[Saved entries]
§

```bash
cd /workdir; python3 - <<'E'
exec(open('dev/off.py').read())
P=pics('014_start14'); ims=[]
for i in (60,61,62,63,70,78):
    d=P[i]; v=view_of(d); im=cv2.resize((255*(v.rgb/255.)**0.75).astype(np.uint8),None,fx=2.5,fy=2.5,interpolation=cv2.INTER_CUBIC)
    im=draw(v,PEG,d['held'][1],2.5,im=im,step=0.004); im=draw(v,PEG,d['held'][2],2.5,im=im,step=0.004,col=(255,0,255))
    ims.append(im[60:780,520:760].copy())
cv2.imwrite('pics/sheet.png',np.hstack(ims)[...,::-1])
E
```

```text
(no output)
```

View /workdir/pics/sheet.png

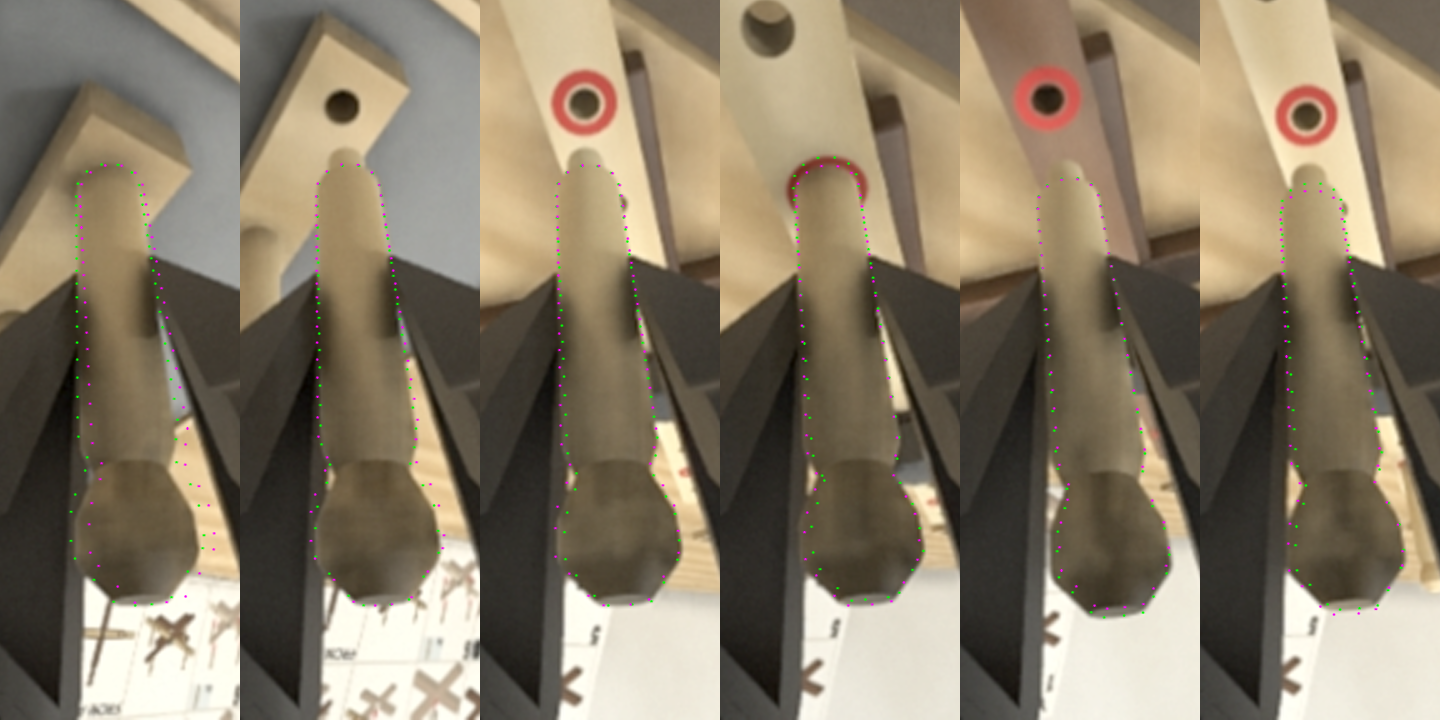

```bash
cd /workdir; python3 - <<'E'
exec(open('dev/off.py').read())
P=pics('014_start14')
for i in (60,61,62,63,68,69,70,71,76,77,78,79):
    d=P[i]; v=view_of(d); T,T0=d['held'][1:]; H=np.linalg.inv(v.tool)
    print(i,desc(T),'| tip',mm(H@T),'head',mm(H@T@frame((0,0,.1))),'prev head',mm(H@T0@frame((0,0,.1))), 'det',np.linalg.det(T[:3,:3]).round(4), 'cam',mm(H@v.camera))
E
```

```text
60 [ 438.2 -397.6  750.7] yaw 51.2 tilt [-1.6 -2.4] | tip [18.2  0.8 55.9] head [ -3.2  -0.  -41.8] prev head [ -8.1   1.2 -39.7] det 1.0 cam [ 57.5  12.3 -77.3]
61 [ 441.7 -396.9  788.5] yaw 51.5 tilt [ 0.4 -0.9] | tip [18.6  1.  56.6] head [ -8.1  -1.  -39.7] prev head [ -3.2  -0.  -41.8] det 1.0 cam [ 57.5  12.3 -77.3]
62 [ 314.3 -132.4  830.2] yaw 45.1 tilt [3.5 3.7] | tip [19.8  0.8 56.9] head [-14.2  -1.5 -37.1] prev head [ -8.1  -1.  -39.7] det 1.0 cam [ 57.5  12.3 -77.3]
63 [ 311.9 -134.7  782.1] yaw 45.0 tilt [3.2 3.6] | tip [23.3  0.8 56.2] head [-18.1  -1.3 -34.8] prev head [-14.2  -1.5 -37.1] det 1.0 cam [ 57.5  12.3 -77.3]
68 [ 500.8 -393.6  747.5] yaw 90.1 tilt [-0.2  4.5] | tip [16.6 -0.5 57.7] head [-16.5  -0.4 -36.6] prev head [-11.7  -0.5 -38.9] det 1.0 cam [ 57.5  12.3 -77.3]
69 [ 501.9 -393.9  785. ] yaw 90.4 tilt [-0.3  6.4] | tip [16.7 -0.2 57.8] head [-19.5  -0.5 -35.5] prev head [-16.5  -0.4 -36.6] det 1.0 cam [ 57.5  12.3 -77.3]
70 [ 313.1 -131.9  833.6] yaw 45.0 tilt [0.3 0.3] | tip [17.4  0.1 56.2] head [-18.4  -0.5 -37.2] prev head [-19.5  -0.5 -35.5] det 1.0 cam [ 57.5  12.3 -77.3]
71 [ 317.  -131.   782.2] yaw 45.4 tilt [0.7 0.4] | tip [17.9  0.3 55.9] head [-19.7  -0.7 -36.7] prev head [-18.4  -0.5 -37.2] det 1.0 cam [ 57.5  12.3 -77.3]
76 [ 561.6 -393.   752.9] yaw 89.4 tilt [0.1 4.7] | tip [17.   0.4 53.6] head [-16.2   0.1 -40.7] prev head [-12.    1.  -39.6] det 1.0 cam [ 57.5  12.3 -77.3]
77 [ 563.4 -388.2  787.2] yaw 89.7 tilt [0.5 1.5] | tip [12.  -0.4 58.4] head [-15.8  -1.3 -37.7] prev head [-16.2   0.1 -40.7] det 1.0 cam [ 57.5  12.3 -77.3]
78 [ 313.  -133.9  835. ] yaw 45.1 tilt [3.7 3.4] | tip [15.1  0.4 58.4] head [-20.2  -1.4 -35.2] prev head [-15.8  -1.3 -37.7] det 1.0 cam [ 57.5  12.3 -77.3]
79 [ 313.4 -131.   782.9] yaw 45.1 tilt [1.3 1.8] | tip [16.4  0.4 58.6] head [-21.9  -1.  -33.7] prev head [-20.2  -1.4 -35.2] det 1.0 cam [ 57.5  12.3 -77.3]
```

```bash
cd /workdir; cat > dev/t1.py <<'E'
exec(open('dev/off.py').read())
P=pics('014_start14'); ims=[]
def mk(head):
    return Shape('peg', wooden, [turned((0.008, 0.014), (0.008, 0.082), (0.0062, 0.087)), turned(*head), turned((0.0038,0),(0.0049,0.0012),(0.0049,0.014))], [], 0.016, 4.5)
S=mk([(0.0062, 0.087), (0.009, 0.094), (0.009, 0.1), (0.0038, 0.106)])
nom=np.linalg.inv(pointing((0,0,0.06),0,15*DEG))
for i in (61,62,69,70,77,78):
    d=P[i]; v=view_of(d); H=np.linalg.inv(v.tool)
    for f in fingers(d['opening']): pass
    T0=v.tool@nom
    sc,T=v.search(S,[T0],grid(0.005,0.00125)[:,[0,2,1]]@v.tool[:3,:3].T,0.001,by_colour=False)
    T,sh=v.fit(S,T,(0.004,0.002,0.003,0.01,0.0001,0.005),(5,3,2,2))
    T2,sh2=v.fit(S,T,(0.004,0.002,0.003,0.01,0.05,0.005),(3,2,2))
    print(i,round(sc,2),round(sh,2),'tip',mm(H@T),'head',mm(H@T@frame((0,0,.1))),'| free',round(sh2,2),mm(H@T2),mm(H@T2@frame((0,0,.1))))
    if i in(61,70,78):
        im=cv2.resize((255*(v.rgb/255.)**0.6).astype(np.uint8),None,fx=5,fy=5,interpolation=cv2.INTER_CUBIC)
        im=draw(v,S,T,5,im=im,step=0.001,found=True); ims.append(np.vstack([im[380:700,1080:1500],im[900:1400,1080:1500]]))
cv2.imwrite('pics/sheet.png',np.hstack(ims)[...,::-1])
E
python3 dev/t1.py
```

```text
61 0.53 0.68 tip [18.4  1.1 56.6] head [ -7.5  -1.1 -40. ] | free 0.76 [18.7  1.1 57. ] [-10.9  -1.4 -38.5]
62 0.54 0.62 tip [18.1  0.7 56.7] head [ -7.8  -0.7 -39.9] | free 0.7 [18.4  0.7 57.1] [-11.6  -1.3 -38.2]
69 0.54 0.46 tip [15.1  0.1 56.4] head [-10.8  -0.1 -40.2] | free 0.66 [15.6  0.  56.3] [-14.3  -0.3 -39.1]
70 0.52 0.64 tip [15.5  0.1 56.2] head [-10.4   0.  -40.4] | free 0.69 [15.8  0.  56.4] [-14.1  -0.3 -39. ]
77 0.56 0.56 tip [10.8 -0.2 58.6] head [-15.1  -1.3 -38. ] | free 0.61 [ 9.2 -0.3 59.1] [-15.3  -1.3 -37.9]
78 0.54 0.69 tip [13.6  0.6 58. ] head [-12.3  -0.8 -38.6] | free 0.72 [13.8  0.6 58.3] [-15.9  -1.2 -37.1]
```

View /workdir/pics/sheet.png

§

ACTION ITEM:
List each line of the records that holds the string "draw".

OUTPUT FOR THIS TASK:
    im=draw(v,PEG,d['held'][1],2.5,im=im,step=0.004); im=draw(v,PEG,d['held'][2],2.5,im=im,step=0.004,col=(255,0,255))
        im=draw(v,S,T,5,im=im,step=0.001,found=True); ims.append(np.vstack([im[380:700,1080:1500],im[900:1400,1080:1500]]))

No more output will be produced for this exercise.